Tego typu określenia można by mnożyć w nieskończoność. Nie da się zaprzeczyć żadnemu z nich. Ale nie o to przecież chodziło w niniejszej pracy, żeby odkrywać, kim jest Tarantino. To każdy wie, według własnego uznania i preferencji filmowych. Pewnym jest, że na jego twórczość mało kto pozostaje obojętny, a emocje, jakie wywołuje, są gwarancją tego, że nie zniknie szybko ze świata show biznesu.

Co jest przyczyną popularności Tarantino? Wydaje się, że przede wszystkim własny i – jak widać z kolejnych nieudanych prób innych twórców starających się go naśladować – niezwykle trudny do podrobienia styl. Styl polegający głównie na posługiwaniu się tym wszystkim, co już w kinie było.
Po pierwsze, jak na postmodernistycznego reżysera przystało, Tarantino „kradnie” od swoich kolegów po fachu, ile tylko się da i w dodatku się do tego bezwstydnie przyznaje. Miesza konwencje i gatunki filmowe. W „Kill Billu” na przykład możemy zobaczyć zarówno film kung – fu, film przygodowy, gangsterski, jak i film animowany. Wykorzystuje znane schematy: gangstera, płatnego mordercy, handlarza narkotyków.
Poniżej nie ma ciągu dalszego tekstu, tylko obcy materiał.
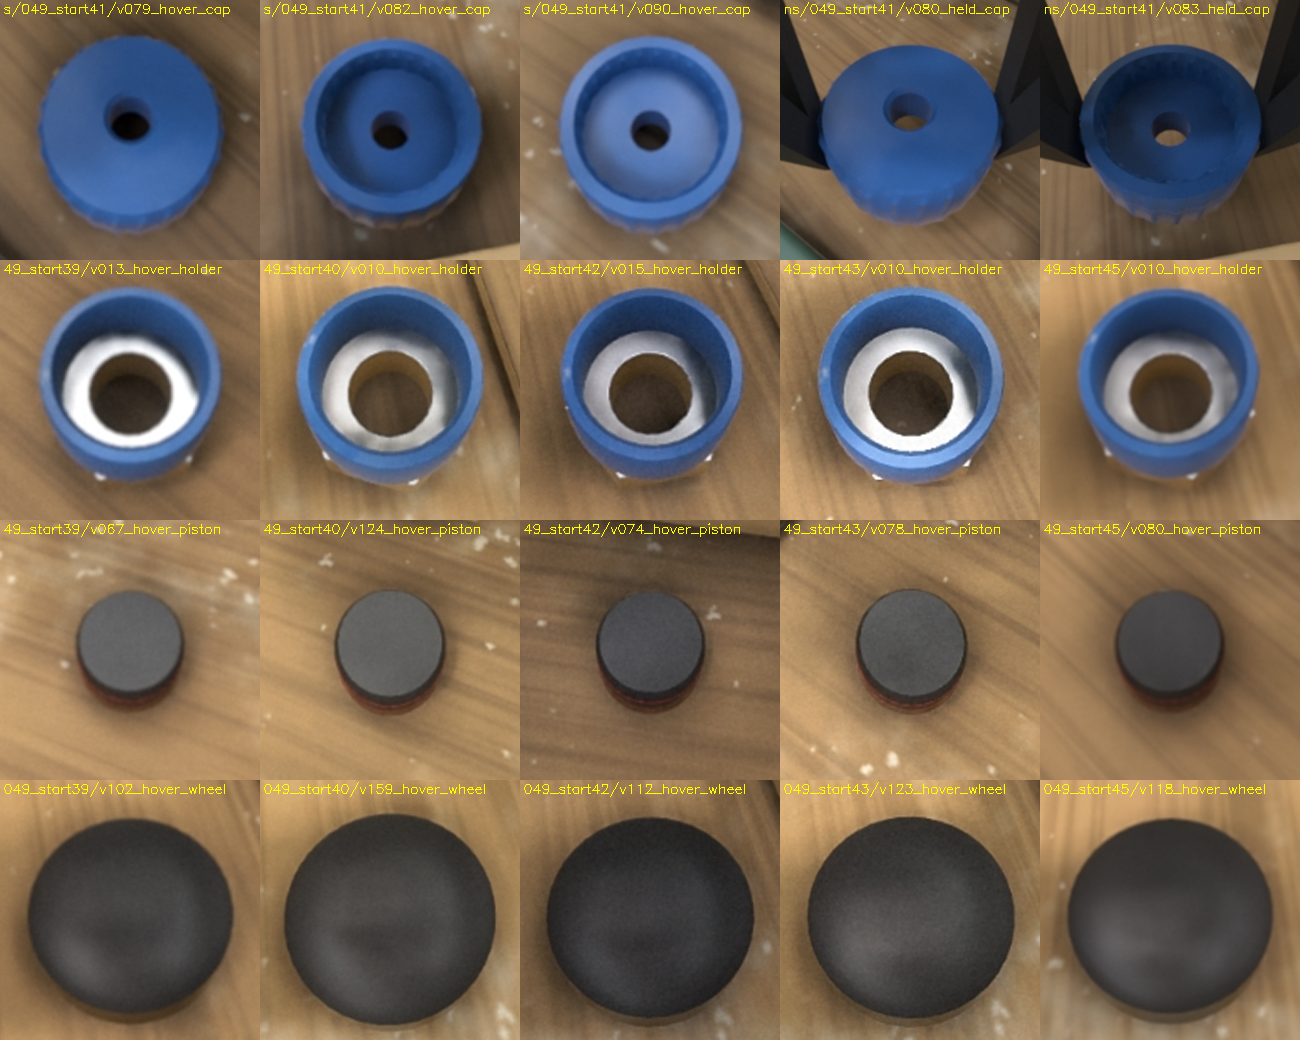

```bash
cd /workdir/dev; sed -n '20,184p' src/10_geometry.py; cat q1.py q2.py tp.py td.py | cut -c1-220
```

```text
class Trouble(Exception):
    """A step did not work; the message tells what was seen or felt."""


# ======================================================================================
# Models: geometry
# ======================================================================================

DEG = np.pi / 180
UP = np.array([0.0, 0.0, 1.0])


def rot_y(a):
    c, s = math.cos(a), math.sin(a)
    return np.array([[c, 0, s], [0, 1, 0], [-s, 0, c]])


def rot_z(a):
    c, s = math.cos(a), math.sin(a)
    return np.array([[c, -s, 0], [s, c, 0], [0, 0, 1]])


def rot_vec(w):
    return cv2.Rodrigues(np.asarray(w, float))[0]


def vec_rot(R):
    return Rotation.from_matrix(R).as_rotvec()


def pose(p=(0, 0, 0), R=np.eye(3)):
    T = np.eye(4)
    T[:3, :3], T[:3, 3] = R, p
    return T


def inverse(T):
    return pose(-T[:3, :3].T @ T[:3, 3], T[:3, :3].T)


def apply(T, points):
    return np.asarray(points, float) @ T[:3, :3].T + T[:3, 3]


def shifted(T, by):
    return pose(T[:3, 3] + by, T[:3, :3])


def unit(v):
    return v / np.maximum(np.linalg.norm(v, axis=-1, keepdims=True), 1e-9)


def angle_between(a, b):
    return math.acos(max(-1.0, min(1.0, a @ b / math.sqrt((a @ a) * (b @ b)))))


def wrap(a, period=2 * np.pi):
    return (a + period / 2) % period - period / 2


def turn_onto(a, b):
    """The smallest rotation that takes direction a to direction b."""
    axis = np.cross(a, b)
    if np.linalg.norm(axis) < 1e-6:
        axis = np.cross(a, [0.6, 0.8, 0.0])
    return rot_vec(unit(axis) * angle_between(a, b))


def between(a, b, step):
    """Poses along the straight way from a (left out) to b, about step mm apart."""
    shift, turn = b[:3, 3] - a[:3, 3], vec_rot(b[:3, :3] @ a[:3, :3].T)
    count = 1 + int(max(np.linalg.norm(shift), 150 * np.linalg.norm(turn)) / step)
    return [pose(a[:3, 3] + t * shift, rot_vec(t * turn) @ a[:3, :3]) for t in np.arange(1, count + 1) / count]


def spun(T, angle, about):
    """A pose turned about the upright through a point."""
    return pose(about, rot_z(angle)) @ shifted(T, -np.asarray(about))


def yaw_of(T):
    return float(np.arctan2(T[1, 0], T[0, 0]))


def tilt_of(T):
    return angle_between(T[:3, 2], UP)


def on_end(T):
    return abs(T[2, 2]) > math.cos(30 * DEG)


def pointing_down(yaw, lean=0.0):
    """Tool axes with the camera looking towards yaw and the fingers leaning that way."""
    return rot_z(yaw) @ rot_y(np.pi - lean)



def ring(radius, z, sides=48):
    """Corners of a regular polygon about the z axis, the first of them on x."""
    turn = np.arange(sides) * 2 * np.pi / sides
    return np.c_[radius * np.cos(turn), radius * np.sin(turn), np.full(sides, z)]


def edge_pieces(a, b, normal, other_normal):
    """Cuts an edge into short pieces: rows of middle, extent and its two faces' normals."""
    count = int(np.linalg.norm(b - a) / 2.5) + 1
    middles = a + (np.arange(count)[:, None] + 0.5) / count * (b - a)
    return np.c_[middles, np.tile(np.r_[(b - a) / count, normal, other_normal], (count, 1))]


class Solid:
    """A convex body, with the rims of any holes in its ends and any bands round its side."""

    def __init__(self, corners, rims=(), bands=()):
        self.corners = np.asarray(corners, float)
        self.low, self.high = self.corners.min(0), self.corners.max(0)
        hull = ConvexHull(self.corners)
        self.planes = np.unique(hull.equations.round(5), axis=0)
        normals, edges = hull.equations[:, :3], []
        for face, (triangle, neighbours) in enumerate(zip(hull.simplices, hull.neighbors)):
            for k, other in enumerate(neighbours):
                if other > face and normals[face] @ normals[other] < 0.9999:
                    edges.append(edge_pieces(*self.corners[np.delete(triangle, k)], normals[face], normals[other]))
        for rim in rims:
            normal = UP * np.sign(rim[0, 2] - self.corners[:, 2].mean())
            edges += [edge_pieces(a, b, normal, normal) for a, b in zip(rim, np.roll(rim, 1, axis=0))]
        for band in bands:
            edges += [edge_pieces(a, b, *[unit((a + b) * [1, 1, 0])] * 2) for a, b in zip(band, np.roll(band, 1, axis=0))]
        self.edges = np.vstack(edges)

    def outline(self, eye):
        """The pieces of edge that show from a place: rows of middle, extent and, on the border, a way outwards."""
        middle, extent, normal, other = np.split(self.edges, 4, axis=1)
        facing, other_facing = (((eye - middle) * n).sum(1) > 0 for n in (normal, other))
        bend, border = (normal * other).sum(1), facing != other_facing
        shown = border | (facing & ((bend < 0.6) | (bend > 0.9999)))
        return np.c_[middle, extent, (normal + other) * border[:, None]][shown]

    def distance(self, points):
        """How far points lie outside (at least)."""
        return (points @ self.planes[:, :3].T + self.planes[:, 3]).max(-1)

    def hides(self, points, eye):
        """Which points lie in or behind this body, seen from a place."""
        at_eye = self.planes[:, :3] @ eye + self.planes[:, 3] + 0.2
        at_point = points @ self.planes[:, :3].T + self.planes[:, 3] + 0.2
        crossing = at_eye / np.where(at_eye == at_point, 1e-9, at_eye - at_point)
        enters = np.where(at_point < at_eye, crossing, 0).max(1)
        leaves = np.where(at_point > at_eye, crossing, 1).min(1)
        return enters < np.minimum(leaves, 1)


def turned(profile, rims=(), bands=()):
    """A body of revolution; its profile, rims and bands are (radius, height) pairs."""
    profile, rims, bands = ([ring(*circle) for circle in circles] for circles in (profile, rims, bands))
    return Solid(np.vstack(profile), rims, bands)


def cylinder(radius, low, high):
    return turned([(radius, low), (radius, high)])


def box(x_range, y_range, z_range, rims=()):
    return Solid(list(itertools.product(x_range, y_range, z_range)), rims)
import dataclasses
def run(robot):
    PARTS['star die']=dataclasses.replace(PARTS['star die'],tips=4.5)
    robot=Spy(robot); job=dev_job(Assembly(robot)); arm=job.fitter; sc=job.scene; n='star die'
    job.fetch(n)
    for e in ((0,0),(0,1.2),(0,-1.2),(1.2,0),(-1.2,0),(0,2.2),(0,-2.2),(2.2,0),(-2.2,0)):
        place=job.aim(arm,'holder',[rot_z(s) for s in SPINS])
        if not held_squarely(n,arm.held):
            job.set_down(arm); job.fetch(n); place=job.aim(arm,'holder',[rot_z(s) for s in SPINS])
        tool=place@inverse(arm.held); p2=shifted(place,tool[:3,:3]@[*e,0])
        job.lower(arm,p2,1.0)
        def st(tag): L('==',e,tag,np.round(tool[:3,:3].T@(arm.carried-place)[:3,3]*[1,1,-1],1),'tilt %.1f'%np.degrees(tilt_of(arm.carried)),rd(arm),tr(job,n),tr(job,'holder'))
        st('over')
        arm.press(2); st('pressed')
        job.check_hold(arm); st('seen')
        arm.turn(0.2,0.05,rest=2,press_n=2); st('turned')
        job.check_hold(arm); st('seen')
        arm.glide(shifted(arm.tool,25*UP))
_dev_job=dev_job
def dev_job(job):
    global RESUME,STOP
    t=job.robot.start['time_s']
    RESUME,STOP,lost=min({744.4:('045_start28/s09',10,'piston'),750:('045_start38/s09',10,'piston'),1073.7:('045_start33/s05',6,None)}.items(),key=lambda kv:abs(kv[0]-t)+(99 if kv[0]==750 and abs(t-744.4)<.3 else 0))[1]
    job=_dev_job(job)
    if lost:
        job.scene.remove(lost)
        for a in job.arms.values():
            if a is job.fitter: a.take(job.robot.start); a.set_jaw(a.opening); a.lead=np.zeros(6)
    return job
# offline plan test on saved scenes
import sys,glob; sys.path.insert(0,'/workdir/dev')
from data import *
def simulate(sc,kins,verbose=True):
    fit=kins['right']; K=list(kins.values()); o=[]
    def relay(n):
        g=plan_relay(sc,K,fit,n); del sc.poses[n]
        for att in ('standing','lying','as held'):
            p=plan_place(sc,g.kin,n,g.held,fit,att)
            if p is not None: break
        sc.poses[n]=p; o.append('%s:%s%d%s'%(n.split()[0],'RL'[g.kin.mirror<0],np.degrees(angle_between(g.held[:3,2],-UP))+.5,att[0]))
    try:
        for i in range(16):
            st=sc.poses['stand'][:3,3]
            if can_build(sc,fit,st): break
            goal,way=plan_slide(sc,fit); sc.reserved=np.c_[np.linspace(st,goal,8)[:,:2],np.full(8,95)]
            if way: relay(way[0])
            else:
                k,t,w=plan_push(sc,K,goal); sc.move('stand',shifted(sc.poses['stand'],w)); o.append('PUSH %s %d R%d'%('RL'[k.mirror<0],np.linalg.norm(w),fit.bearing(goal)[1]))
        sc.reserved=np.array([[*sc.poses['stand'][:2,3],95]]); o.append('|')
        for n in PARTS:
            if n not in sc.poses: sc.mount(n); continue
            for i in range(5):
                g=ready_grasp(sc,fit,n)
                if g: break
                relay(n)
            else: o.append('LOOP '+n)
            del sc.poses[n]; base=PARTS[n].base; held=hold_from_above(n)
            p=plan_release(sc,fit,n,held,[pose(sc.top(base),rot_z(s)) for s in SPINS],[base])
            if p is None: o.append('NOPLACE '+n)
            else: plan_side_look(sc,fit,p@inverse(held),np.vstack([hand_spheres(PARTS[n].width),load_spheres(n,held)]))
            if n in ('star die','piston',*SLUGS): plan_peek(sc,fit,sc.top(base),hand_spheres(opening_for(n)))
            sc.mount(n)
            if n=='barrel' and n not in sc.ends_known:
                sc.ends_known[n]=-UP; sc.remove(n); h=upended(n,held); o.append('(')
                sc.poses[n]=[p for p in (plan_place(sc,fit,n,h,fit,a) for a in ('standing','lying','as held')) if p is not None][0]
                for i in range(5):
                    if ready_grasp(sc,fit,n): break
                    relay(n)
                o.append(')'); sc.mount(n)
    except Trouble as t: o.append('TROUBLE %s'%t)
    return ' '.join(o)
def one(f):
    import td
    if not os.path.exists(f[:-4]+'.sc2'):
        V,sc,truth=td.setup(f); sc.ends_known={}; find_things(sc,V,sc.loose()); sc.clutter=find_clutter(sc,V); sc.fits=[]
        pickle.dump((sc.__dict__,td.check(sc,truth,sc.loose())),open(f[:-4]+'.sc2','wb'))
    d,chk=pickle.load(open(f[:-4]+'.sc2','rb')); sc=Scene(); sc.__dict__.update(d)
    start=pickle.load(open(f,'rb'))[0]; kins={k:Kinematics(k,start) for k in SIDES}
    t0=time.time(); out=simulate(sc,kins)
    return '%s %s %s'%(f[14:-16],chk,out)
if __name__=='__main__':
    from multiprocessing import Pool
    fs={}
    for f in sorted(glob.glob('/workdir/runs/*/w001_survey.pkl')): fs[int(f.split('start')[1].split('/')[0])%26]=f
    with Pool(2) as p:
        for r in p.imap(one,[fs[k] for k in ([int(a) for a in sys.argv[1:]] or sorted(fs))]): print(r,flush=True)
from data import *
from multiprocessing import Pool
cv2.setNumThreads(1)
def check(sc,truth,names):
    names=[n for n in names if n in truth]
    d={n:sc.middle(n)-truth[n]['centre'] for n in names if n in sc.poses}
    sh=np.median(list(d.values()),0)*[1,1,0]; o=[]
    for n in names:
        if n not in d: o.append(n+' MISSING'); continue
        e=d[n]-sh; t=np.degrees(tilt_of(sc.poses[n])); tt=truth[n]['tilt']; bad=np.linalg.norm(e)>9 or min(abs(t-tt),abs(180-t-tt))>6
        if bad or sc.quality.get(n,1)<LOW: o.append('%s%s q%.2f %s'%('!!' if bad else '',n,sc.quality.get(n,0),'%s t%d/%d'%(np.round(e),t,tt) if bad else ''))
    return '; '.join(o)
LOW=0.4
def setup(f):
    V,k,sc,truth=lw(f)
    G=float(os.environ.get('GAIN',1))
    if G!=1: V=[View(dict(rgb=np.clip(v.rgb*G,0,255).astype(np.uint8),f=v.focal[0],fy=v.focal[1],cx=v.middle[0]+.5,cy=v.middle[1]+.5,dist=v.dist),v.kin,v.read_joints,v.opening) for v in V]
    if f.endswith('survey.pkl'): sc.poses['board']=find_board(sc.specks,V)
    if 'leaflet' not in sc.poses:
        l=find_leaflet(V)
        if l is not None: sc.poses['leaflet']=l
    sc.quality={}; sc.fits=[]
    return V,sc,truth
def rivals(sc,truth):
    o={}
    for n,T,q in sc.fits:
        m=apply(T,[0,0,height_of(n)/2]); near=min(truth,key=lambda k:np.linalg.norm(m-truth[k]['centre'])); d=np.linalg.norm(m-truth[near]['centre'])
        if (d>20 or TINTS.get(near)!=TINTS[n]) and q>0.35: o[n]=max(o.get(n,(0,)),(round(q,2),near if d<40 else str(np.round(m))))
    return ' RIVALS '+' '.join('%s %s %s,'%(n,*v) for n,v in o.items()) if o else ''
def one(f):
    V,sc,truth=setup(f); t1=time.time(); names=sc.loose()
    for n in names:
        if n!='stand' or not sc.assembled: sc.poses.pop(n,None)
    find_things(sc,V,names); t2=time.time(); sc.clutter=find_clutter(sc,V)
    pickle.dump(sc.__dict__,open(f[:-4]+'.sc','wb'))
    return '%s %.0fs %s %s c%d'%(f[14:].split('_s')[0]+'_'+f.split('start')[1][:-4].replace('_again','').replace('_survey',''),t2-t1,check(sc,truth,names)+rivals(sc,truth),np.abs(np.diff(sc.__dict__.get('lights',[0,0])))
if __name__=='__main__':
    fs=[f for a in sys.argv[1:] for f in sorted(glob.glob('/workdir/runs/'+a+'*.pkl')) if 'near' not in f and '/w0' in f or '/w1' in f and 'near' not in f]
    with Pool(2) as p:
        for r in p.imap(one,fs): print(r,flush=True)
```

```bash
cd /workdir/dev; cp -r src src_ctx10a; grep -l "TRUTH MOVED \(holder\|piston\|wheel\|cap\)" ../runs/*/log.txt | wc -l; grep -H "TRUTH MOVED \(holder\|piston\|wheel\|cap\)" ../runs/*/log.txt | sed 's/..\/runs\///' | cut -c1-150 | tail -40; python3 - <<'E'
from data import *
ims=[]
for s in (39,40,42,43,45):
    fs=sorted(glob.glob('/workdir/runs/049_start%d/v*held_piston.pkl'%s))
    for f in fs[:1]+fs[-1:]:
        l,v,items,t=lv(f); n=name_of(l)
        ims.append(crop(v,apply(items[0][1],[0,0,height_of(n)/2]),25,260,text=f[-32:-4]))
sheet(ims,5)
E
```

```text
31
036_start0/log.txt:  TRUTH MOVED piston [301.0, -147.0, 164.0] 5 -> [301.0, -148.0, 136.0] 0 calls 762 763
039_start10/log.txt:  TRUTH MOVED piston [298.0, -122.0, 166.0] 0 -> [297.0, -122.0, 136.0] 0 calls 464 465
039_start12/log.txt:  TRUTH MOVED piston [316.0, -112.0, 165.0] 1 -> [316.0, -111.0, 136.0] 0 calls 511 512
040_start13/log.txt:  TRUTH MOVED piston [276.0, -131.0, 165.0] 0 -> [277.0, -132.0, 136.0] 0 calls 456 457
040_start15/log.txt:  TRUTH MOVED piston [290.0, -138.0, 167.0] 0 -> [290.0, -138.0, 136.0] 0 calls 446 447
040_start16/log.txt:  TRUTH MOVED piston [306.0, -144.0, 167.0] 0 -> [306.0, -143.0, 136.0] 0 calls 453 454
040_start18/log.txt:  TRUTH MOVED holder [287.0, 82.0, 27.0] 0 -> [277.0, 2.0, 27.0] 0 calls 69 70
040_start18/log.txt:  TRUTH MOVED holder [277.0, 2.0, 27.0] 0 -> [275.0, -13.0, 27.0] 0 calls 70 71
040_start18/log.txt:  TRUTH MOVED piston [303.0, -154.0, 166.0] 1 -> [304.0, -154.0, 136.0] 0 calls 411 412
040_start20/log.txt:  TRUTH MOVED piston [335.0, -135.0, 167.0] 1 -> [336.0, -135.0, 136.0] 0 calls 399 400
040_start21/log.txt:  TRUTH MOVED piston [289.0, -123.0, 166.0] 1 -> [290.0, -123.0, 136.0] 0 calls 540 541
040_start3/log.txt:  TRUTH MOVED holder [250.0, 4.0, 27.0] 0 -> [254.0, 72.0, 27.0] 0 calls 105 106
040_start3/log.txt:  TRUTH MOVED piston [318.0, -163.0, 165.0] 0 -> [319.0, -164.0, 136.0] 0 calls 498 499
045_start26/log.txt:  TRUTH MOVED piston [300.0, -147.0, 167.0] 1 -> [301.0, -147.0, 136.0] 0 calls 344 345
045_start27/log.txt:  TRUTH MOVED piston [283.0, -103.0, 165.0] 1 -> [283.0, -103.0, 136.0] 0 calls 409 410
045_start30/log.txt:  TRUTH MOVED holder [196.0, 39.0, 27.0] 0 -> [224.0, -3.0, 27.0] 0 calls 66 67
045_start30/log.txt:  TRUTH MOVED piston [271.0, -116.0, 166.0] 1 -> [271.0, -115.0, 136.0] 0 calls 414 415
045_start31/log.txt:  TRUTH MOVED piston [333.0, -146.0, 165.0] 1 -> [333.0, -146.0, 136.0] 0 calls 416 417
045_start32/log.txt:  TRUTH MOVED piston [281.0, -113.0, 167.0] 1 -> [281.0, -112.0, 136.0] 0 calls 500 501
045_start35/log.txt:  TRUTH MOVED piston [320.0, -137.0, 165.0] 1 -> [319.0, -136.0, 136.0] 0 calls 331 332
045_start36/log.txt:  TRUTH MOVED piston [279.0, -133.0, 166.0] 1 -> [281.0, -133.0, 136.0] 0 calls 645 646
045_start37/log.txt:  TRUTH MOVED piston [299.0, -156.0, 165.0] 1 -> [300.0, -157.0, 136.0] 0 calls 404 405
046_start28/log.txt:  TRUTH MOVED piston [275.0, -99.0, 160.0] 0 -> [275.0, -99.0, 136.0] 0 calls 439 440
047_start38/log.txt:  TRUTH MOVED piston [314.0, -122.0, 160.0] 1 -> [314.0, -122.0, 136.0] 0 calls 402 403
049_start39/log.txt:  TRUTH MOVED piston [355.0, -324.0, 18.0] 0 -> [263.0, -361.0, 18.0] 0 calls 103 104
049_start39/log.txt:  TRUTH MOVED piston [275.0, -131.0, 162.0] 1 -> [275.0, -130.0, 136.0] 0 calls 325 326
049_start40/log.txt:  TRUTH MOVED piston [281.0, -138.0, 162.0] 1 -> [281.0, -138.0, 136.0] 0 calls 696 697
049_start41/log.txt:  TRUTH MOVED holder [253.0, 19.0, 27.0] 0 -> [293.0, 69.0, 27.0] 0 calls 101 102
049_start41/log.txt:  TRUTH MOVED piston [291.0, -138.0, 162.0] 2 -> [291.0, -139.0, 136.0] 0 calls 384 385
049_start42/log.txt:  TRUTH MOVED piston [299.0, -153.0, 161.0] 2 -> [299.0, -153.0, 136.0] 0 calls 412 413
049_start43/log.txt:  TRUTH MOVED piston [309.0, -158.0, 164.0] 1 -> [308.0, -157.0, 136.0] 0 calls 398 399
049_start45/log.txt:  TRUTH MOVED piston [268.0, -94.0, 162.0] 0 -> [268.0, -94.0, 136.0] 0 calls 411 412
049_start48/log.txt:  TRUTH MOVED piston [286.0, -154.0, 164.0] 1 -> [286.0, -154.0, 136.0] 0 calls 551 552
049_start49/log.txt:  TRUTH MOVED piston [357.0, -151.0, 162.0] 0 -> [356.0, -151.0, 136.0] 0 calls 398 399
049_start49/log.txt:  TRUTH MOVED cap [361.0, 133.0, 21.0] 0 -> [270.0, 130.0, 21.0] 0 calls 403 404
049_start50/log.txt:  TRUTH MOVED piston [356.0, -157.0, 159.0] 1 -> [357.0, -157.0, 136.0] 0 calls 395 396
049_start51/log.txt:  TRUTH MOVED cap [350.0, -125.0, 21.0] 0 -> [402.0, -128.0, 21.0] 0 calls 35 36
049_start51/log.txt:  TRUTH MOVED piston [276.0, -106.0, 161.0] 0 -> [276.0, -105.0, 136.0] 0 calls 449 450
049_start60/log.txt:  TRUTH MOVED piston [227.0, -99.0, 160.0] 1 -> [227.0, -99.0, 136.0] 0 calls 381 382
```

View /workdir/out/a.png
Reżyser jednocześnie przerysowuje je, jak tylko się da, uzyskując efekt komiczny i trudny do podrobienia.
Po drugie, uwielbia bawić się z widzem, podsuwając mu co krok nowe wątki, mieszając kolejność zdarzeń, co chwilę umieszczając niedopowiedzenia zmuszające odbiorcę do samodzielnego wymyślania wytłumaczeń dla poszczególnych scen. Legendą już obrosła słynna czarna walizka z „Pulp Fiction”, co do której zawartości fani filmu kłócą się do dziś i prawdopodobnie kłócić się będą jeszcze długie lata. Jedni mówią, że są tam diamenty ukradzione podczas napadu na bank we „Wściekłych psach”, inni, że dusza jednego z bohaterów „Pulp”. Sam Tarantino twierdzi przekornie, że nie pamięta, lub też, że jest tam to, co oglądający właśnie film widz chce, żeby było. Do walizki dodajmy jeszcze kod 666, pojawiającą się dość często teorię o odkupieniu jednego z gangsterów, który postanowił wrócić na dobrą drogę, cytaty z „Biblii” i pole do popisu wyobraźni mamy ogromne.
Po trzecie, nasz bohater uwielbia kino klasy B i C, a nawet takie, które jest poza wszelką klasyfikacją i tym uwielbieniem zaraża masową publiczność. To w hołdzie tysiącom tanich produkcji amerykańskich i hongkońskich kręci swoje dzieła, którymi zachwycają się i krytyka, i widzowie. Trzeba naprawdę nie lada geniuszu lub też diabelskiego szczęścia, żeby z ochłapów filmowych ułożyć „Pulp Fiction”, w którym przecież oglądamy to, co już nie raz widzieliśmy na wypożyczonych kiedyś kasetach video, a który w 1994 roku pokonał całe „ambitne” kino z Krzysztofem Kieślowkim na czele i zdobył Złotą Palmę w Cannes.
Do tego dochodzi rozpoznawalna muzyka – stare dobre kawałki z lat 60′ i 70′, które do każdego filmu Tarantino wybiera sam i te rewelacyjne dialogi, które wymieniają wszyscy jego fani: od filmoznawców poczynając, na użytkownikach forów internetowych kończąc. Zawsze przydługie, nigdy nie pasujące do sytuacji, jak chociażby dyskusja dwóch poważnych gangsterów o masażu stóp, frytkach z majonezem, hasz – barach w Amsterdamie i nazewnictwie hamburgerów we Francji tuż przed „mokrą robotą”.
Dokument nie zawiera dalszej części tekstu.